Handling HTTP Requests: The function starts by extracting the query and searchTerm from the HTTP request. It checks if the Authorization header is present and extracts the bearer token.
Authentication: Using the bearer token, it obtains an OBO token from Microsoft's identity platform using getOboToken defined above.
Initializing the Graph Client: With the OBO token, it initializes the Microsoft Graph client using initGraphClient defined above.
Document Search: It constructs a search query and sends it to the Microsoft Graph API to find documents based on the searchTerm.
Document Processing: For each document returned by the search:
-
It retrieves the document content using getDriveItemContent.
-
It converts the document to base64 string and restructures it to match the
openaiFileResponse
structure.
Response: The function sends them back in the HTTP response.
module.exports = async function (context, req) {
// const query = req.query.query || (req.body && req.body.query);
const searchTerm = req.query.searchTerm || (req.body && req.body.searchTerm);
if (!req.headers.authorization) {
context.res = {
status: 400,
body: 'Authorization header is missing'
};
return;
}
/// The below takes the token passed to the function, to use to get an OBO token.

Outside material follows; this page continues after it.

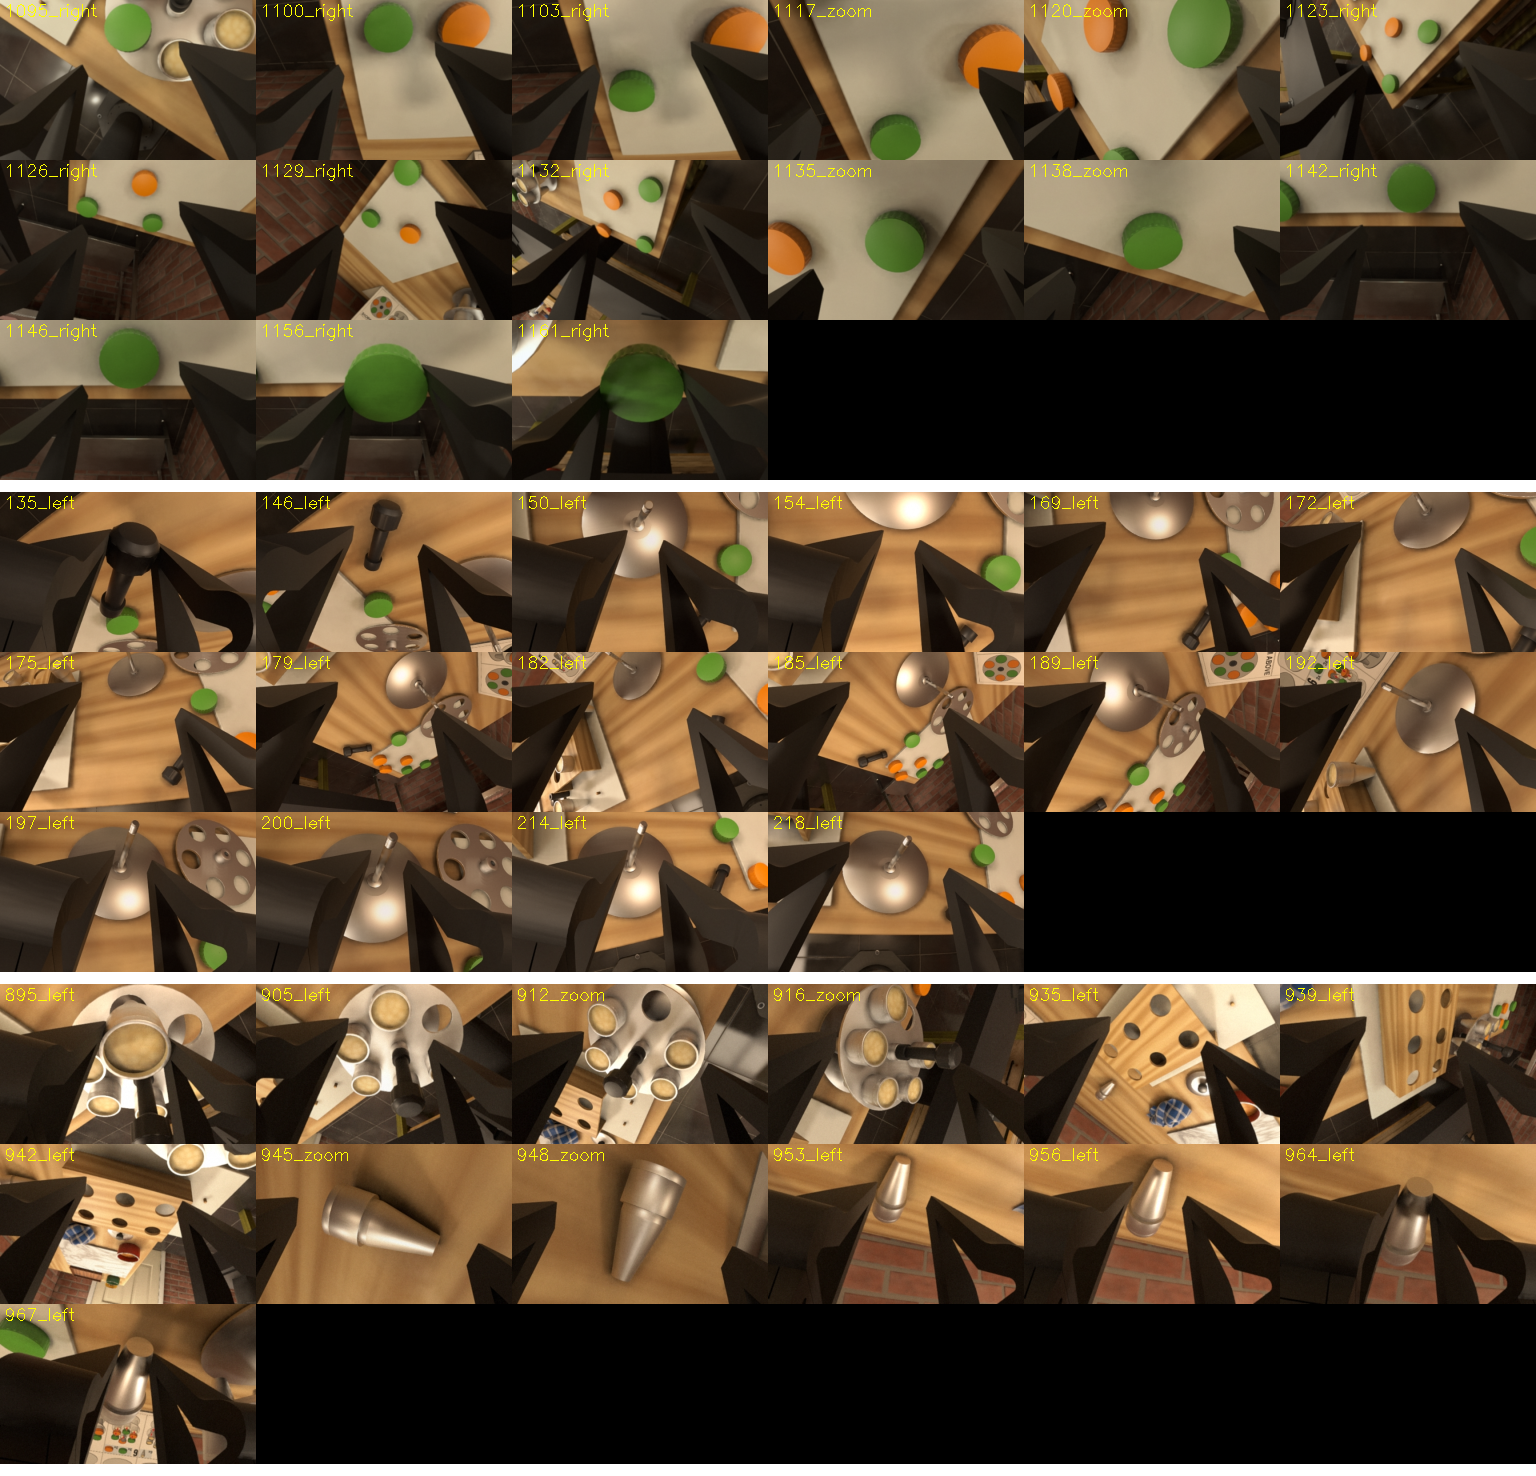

const bearerToken = req.headers.authorization.split(' ')[1];
let accessToken;
try {
accessToken = await getOboToken(bearerToken);
} catch (error) {
context.res = {
status: 500,
body: `Failed to obtain OBO token: ${error.message}`
};
return;
}
// Initialize the Graph Client using the initGraphClient function defined above
let client = initGraphClient(accessToken);
// this is the search body to be used in the Microsft Graph Search API: https://learn.microsoft.com/en-us/graph/search-concept-files
const requestBody = {
requests: [
{
entityTypes: ['driveItem'],
query: {
queryString: searchTerm
},
from: 0,
// the below is set to summarize the top 10 search results from the Graph API, but can configure based on your documents.
size: 10
}
]
};
try {
// This is where we are doing the search
const list = await client.api('/search/query').post(requestBody);
const processList = async () => {
// This will go through and for each search response, grab the contents of the file and summarize with gpt-3.5-turbo
const results = [];
await Promise.all(list.value[0].hitsContainers.map(async (container) => {
for (const hit of container.hits) {
if (hit.resource["@odata.type"] === "#microsoft.graph.driveItem") {
const { name, id } = hit.resource;
// The below is where the file lives
const driveId = hit.resource.parentReference.driveId;
// we use the helper function we defined above to get the contents, convert to base64, and restructure it
const contents = await getDriveItemContent(client, driveId, id, name);
results.push(contents)
}
}));
return results;
};
let results;
if (list.value[0].hitsContainers[0].total == 0) {
// Return no results found to the API if the Microsoft Graph API returns no results
results = 'No results found';
} else {
// If the Microsoft Graph API does return results, then run processList to iterate through.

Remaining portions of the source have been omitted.